は、本当によく使うフレーズです。しかも、同じ相手とメールをやり取りする場合、2通目からは、
- いつもお世話になっております。「◯◯(会社名)の□□(名前)です。」
と、「 」でくくった名前の部分を省略してもよいという暗黙の了解があったりもします(人によります)。最近ほとんど見かけなくなりましたが、1行当たりの文字数を合わせて右端を揃えてくる「職人」もいました。いずれにしても、「郷に入っては郷に従え」ということで、先輩にメール本文のお作法を確認するとよいでしょう。
ただし、ご用心。「メール文学」の最大の難点は、妙に丁寧になりすぎて、何を言いたいのか分からなくなってしまうことです。ビジネスは、次に何をすべきかを明確にしなければ停滞します。そのため、メールの内容についても、
- 確認して欲しい
- アポイントを取りたい
- 連絡が欲しい
など、相手に対して何を求めているのかが明確な文章にしましょう。
4 最もありがちなミスは「添付漏れ」
メールで最も多いミスは添付漏れでしょう。早く送りたいという気持ちもあり、ついつい添付を忘れてしまいます。添付ファイルがあるときは、本文を入力するよりも先にファイルを添付すれば間違いありません。また、自社と相手とのルールで問題がなければ、メールに添付するのではなく、クラウドのドライブなどでの「ファイル共有」を提案するとよいでしょう。
ここでもワンランク上を目指すなら、次のポイントを押さえてください。
- 「PPAP」(パスワード付きzipのメール送信)は、できるだけやらない
- 重たい添付ファイルを送らない
PPAPとは、パスワード付きのzipファイルをメールに添付して送信し、直後に解凍パスワードを書いたメールを送信する方法です。PPAPという通称は、次の言葉の頭文字を取ったもので、以前に人気を集めたお笑い芸人のネタになぞらえて揶揄(やゆ)されています(日本情報経済社会推進協会に所属していた大泰司 章氏(おおたいし あきら。現・PPAP総研所属)によって問題提議・命名)。
- Password付きzipファイルを送ります
- Passwordを送ります
- An号化(暗号化)
- Protocol(プロトコル、手順)
ここでは細かく触れませんが、PPAPはセキュリティー上、ほとんど意味がありません。にもかかわらず、受信した側はいちいちファイルを解凍しなければならず、とても面倒です。PPAPを行う会社はまだまだ多いですが、こうした問題があることを覚えておいてください。

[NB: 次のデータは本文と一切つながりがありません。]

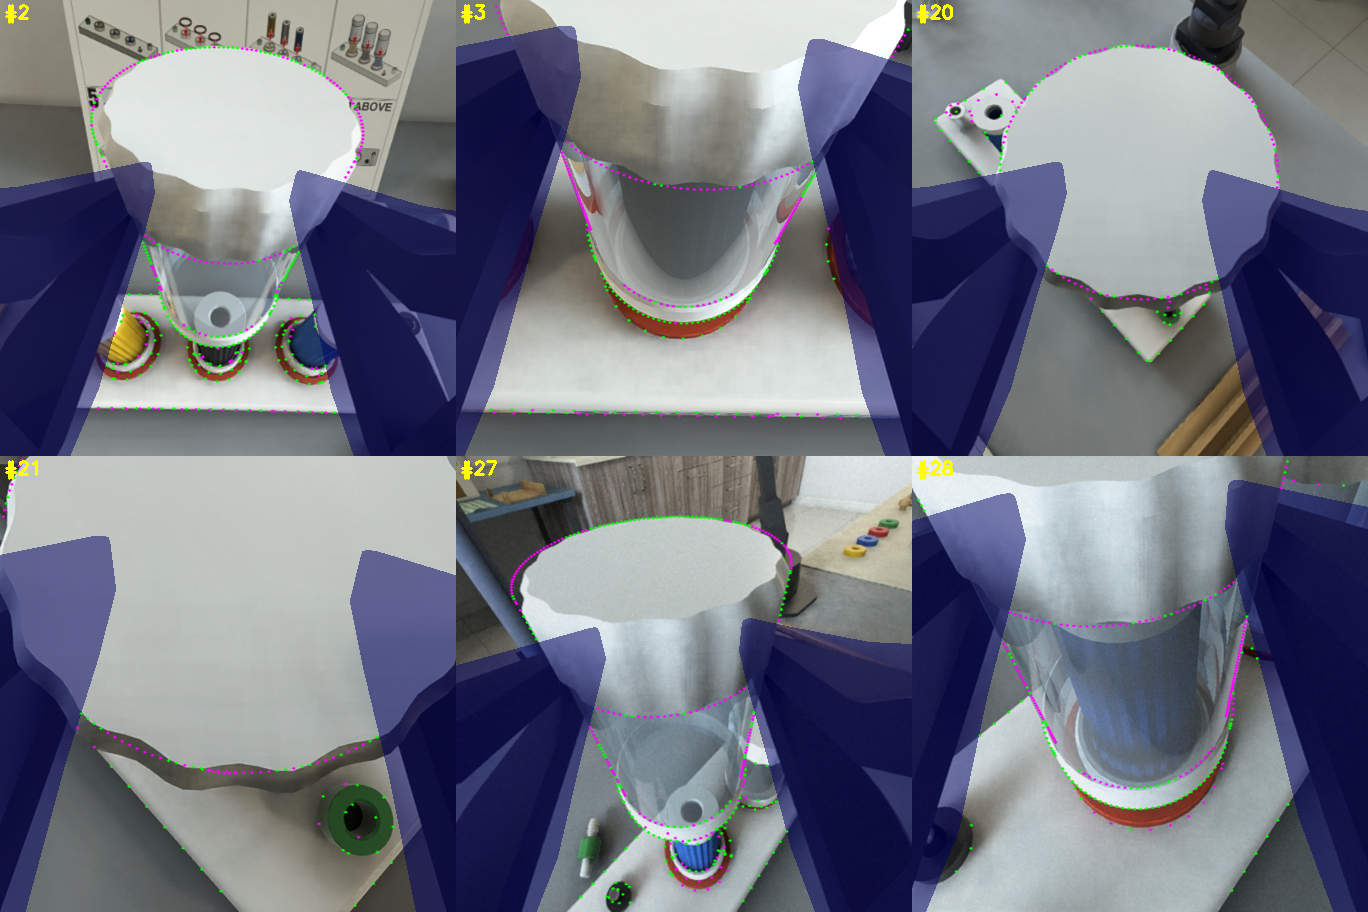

また、やたらと重たいファイルを添付するのも避けたほうがよいです。「写真がいっぱいで、立派な資料」でも、容量が重すぎては受信する側は迷惑です。クラウドのドライブやファイル転送サービスを使うようにできたらよいですね。
5 分かりやすさを意識する
メールは、件名も本文も分かりやすさが大切です。件名を見て、用件や送信者が分かると理想的です。複数のテーマでメールをやり取りする際は、件名に【テーマ名】などを入れておくと分かりやすく、後で検索する際も便利です。
本文についても、謝罪など特別な場合でなければ簡潔に記します。挨拶やアイスブレークなどを入れる際は、本件との間に改行を入れるなどして区別をしましょう。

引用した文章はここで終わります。